Title: Reuse of Wastewater from Septic Systems

Focus Categories: Waste Water, None

Keywords: Septic Tanks, Hydraulic Conductivity, Wastewater Irrigation

Start Date: 03/01/2001

End Date: 02/28/2002

Federal Funds: $19,353

Non-Federal Matching Funds: $38,705

Congressional District: 4th

Principal Investigators:
Aziz Amoozegar
Professor, North Carolina State University

Stuart L. Warren
Professor, North Carolina State University

Wayne P. Robarge
Professor, North Carolina State University


Approximately 25% of the United States population and 50% of the people living in North Carolina use septic systems to dispose of their domestic sewage on-site.
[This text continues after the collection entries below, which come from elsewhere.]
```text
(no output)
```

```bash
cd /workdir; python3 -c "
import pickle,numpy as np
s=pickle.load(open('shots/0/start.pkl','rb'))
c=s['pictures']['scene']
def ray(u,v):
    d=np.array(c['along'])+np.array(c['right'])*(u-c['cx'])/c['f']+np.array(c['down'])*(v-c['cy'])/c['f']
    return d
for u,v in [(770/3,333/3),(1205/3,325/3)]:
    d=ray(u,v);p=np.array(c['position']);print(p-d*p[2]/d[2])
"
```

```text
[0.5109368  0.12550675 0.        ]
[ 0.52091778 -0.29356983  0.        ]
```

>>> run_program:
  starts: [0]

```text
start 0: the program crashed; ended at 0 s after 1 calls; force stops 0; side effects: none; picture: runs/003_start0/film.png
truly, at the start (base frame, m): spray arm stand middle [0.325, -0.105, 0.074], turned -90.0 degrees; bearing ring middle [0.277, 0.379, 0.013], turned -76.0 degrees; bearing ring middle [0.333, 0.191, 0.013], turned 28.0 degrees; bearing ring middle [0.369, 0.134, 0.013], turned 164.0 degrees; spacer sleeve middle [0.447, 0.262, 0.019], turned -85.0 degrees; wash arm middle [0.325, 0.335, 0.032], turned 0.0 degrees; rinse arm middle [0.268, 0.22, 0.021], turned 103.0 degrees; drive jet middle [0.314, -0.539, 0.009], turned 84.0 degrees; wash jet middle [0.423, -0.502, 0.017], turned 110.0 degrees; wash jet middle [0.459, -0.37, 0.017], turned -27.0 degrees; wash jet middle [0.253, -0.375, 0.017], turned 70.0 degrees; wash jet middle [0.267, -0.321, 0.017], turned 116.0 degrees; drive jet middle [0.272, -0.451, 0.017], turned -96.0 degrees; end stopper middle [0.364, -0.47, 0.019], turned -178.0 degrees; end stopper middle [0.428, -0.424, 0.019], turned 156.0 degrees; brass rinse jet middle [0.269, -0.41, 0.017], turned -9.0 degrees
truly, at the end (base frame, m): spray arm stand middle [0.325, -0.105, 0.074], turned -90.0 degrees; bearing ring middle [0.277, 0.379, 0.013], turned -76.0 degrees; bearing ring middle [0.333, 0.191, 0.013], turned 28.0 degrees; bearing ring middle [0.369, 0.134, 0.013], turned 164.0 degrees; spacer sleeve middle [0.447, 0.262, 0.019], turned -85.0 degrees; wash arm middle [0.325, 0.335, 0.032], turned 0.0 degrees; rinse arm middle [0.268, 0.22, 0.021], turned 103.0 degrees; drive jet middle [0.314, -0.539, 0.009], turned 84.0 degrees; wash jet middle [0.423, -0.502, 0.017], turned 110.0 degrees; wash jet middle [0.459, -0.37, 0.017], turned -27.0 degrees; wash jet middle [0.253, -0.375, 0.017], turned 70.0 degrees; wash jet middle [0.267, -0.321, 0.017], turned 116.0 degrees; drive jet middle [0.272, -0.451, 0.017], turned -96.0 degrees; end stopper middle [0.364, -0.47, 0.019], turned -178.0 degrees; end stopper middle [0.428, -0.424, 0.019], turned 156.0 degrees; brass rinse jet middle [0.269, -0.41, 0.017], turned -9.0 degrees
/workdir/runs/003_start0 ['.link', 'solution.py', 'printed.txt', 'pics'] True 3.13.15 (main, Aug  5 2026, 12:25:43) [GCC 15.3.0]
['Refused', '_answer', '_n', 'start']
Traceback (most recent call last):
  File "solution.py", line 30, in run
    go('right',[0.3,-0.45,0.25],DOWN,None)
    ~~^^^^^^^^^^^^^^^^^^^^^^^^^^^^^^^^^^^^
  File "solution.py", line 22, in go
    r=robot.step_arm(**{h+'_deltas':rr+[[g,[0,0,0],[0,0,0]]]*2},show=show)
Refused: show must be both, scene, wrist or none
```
Based on 1980 and 1990 census data and the estimated number of septic systems permitted in North Carolina annually, the number of housing units in North Carolina with on-site wastewater treatment/disposal systems (i.e., septic systems) could exceed 2 million by 2000. With an average 2.9 persons per housing unit, and 170 L (45 gal) of wastewater per person per day, wastewater applied to the soils through septic systems in North Carolina will exceed 1 billion L/d (275 million gal/d). Based on census data, approximately an equal volume of sewage will be generated daily by residential dwellings in urban areas served by public sewer systems. The EPA estimated the sewage generated by a household to be 35% from toilet facilities, 22% from laundry, 20% from bath/shower and lavatory sinks, 10% from kitchen (sink, garbage-disposal and dishwashing machine), with the remaining 13% from other sources (e.g., a water softener) within a dwelling.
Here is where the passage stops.